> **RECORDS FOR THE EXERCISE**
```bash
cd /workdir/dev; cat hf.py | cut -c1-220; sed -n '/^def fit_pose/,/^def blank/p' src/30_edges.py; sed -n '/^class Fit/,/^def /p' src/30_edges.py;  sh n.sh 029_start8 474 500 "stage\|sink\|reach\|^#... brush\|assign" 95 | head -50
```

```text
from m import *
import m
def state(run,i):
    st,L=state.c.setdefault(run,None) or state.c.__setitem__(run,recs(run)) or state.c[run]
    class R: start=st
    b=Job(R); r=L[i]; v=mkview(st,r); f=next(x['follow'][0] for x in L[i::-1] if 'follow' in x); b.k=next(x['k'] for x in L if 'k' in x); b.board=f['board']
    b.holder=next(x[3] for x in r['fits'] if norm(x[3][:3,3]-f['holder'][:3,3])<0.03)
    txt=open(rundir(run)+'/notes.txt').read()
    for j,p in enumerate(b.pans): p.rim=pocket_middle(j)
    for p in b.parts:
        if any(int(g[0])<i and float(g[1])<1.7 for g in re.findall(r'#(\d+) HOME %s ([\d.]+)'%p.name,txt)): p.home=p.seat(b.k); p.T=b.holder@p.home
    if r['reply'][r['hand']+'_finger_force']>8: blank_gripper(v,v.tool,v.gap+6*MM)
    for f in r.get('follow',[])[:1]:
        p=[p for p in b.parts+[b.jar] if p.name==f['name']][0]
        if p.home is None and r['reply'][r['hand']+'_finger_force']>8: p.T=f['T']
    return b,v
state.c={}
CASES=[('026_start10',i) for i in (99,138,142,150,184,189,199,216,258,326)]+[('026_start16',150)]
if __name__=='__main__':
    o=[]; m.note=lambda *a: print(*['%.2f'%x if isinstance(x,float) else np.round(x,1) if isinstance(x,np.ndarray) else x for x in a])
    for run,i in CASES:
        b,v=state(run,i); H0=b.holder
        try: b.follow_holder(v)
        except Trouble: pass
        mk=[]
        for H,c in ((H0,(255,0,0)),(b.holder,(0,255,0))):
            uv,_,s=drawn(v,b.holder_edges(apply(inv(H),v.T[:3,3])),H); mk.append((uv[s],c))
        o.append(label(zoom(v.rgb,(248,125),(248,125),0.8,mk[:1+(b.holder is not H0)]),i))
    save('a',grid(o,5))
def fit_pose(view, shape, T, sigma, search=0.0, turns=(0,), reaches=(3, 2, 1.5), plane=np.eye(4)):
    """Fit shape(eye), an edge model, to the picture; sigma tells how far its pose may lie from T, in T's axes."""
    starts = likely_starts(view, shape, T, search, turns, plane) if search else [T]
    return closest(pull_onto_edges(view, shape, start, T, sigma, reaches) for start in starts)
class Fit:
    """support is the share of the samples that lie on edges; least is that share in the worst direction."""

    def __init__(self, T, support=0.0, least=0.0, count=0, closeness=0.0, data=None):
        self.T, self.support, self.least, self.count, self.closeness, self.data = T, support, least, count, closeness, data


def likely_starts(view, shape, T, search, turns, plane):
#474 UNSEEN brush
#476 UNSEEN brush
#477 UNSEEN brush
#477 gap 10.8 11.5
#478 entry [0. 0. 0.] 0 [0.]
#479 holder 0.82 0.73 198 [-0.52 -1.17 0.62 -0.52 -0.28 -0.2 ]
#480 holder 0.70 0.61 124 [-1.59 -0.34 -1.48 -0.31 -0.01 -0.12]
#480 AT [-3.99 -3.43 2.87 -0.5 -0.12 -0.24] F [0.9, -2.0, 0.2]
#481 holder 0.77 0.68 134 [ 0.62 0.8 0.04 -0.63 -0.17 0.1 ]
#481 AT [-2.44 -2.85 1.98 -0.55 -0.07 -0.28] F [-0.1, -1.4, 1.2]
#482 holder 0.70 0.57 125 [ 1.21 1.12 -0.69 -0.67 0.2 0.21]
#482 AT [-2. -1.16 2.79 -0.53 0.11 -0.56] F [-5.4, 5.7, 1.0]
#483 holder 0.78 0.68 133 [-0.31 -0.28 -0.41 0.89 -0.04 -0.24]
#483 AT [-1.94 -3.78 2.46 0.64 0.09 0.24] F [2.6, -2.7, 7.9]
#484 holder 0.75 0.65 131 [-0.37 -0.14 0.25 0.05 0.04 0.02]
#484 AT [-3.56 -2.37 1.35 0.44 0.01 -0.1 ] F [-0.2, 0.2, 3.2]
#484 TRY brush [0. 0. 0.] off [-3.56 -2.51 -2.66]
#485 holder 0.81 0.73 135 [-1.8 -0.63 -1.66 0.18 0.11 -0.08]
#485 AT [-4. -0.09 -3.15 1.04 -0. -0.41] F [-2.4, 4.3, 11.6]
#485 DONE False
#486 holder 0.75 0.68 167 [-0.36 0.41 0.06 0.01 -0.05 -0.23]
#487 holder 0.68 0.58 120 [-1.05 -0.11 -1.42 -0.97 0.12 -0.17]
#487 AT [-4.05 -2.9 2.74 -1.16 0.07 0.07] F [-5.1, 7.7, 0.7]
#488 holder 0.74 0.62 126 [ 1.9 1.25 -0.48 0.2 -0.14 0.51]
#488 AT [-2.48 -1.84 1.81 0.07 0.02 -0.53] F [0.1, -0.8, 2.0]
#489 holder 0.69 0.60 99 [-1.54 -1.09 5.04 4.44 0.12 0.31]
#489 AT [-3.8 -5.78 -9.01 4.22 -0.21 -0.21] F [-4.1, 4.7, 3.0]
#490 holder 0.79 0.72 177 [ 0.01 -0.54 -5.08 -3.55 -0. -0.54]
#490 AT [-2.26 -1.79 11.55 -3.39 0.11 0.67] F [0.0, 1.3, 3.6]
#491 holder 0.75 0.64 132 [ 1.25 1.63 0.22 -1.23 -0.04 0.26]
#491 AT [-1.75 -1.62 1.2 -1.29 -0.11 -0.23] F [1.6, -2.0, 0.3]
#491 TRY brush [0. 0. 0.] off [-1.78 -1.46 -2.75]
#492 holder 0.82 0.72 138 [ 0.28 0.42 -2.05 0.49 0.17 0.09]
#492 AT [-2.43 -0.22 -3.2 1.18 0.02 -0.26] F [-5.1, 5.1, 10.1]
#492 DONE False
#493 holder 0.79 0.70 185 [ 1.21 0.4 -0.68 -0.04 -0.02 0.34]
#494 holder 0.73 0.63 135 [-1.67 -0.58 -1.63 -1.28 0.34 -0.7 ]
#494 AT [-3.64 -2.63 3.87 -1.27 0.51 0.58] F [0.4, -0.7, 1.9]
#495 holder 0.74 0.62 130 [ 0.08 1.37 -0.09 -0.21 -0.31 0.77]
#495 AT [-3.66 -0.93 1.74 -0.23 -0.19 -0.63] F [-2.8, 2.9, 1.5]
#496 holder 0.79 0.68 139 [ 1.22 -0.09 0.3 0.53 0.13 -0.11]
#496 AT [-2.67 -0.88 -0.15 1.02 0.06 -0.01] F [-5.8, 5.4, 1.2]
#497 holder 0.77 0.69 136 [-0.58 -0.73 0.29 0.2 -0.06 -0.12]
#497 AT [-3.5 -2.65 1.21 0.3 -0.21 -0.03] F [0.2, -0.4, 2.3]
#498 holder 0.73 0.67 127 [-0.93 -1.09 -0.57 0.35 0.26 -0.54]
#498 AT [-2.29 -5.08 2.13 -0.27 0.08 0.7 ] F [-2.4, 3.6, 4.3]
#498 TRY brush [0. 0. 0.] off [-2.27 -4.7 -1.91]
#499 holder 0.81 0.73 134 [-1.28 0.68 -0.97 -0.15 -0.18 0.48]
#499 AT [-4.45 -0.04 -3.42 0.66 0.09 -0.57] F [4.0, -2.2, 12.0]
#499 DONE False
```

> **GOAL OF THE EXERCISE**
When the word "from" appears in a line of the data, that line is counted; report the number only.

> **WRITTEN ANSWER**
2